Japon, Okinawa : partie remise ? - par Hélène Nouaille

http://www.leosthene.com/

vendredi 4 juin 2010, par Comité Valmy


Voir en ligne : L’EMPIRE ET LE MENSONGE - Fidel Castro

“ Si le Premier ministre Yukio Hatoyama a présenté sa démission, c’est pour permettre à son parti de franchir tant bien que mal le cap des élections sénatoriales de juillet. Le but de l’opération est évident. Il n’y a pas à se tromper ” (1). L’Asahi Shimbun (centre-gauche), qui commente le départ anticipé de l’homme qui a assuré, depuis août 2009 la première alternance politique depuis la guerre au Japon depuis 1955, ajoute : “ En décidant de maintenir la base américaine de Futenma à Okinawa, M. Hatoyama a fait un sérieux faux-pas, à la suite duquel le Parti social-démocrate (PSD) a quitté, le 30 mai, la coalition gouvernementale. Des voix se sont alors élevées au sein de sa propre formation, le Parti démocrate, pour réclamer son départ ”.

Bien que d’autres griefs expliquent la désaffection de l’opinion (sa cote de popularité était tombée à 21% d’opinions favorables lundi contre 70% au début de son mandat), en particulier en matière de révision budgétaire et de mise en place du changement politique promis, son départ a été la conséquence directe de l’échec de ses négociations avec Washington : le 28 mai, sa ministre de la Consommation, Mizuho Fukushima, chef de file du PSD, a été limogée pour avoir refusé d’entériner le maintien de la base américaine. Le 30, son parti, le petit PSD, quitte la coalition au pouvoir. Le 1er juin, Yukio Hatoyama jette l’éponge, suivi du Secrétaire général de son parti, Ichiro Ozawa rattrapé par un scandale touchant au financement occulte du Parti démocrate.
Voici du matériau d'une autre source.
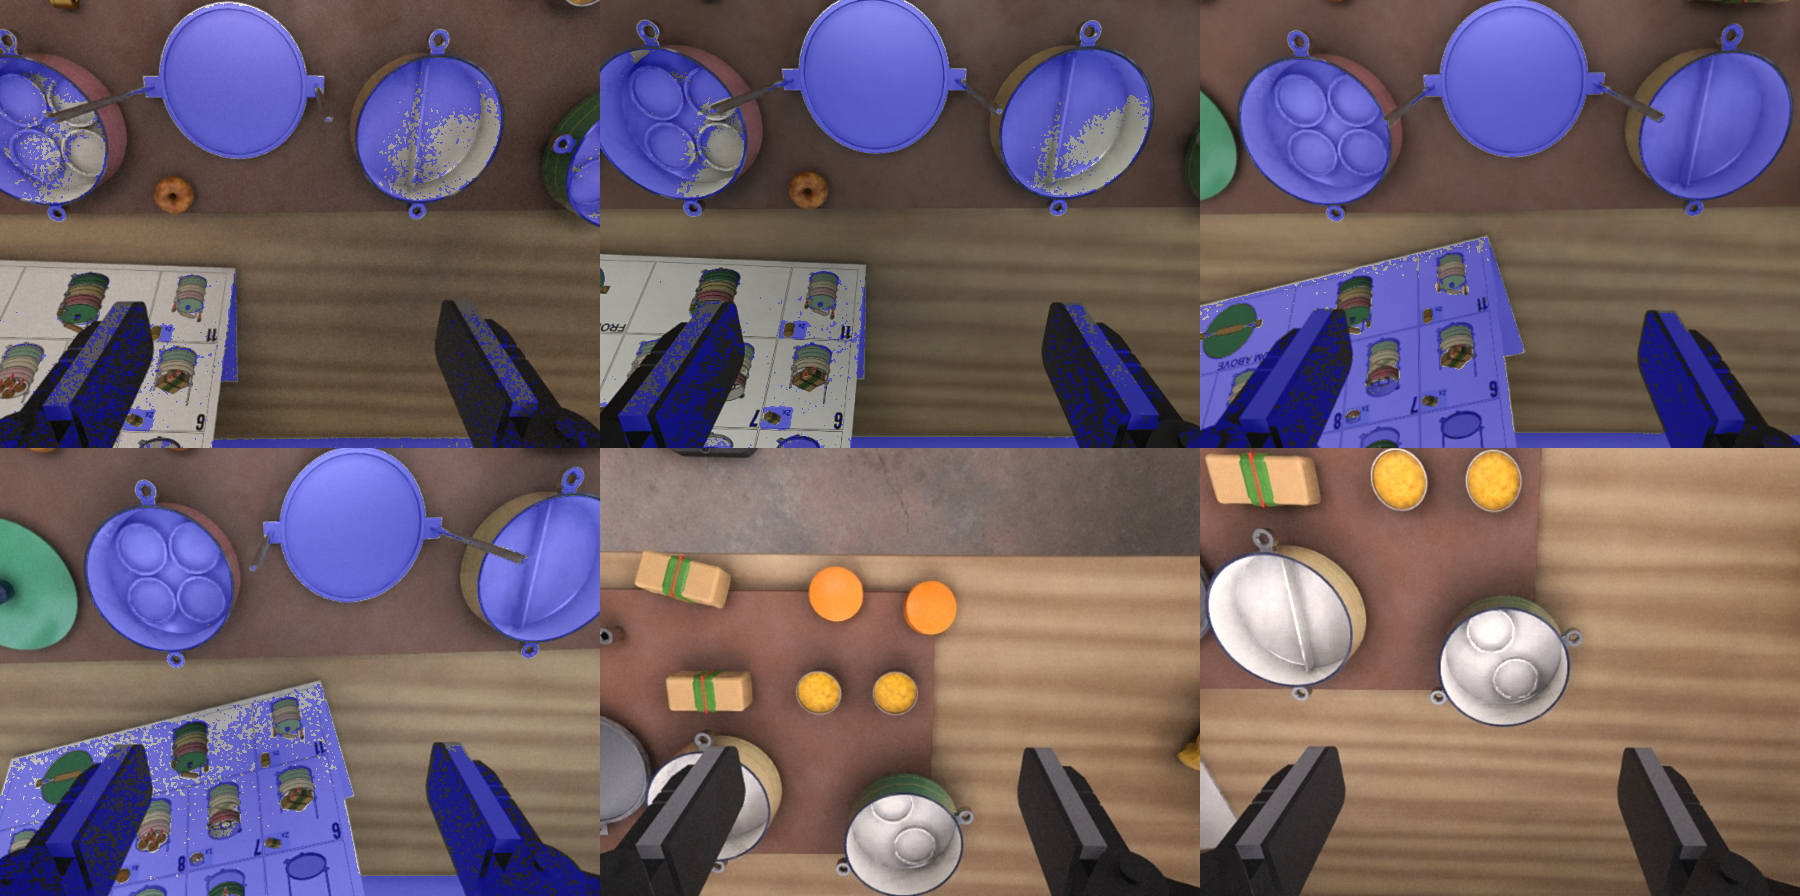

Pourtant, dès sa nomination, son gouvernement avait diligenté une enquête sur les accords secrets signés en 1969 entre le premier ministre Eisaku Sato (conservateur) et Richard Nixon, autorisant le dépôt d’armes nucléaires au Japon – Eisaku Sato récompensé par le prix Nobel de la Paix en 1974 pour avoir fait adopter ses principes pacifistes antinucléaires. “ Le Japon, meurtri par les bombardements d’Hiroshima et de Nagasaki, sait que sa doctrine pacifique et antinucléaire était pour le moins corrigée par deux pactes secrets avec les États-Unis. L’un permettait aux navires et avions américains dotés d’armes nucléaires de faire escale au Japon ; l’autre autorisait le dépôt d’armes nucléaires à Okinawa (...). Le troisième accord secret permettait aux soldats américains d’utiliser le territoire japonais en cas de conflit avec la Corée du Nord ” écrivait alors le Figaro (2).

Et Yukio Hatoyama s’était engagé, au-delà du retrait de la soldatesque d’Okinawa (3rd Marine Expeditionary Force, III MEF, voir la carte), à modifier sa relation avec les Etats-Unis. S’exprimant dans les colonnes du New York Times dès août 2009 (3), il avait posé les contours de son ambition : “ Bien sûr, le pacte de sécurité Japon-US continuera d’être la pierre d’angle de la politique diplomatique japonaise. Mais en même temps, nous ne devons pas oublier notre identité en tant que nation asiatique. Je crois que la région est asiatique, qui montre une vitalité grandissante, doit être reconnue comme la sphère d’appartenance de base du Japon. Ainsi devons-nous continuer à bâtir le cadre d’une coopération économique et de sécurité dans la région ”. Position d’un vassal jusque-là obligeant qui avait irrité Washington.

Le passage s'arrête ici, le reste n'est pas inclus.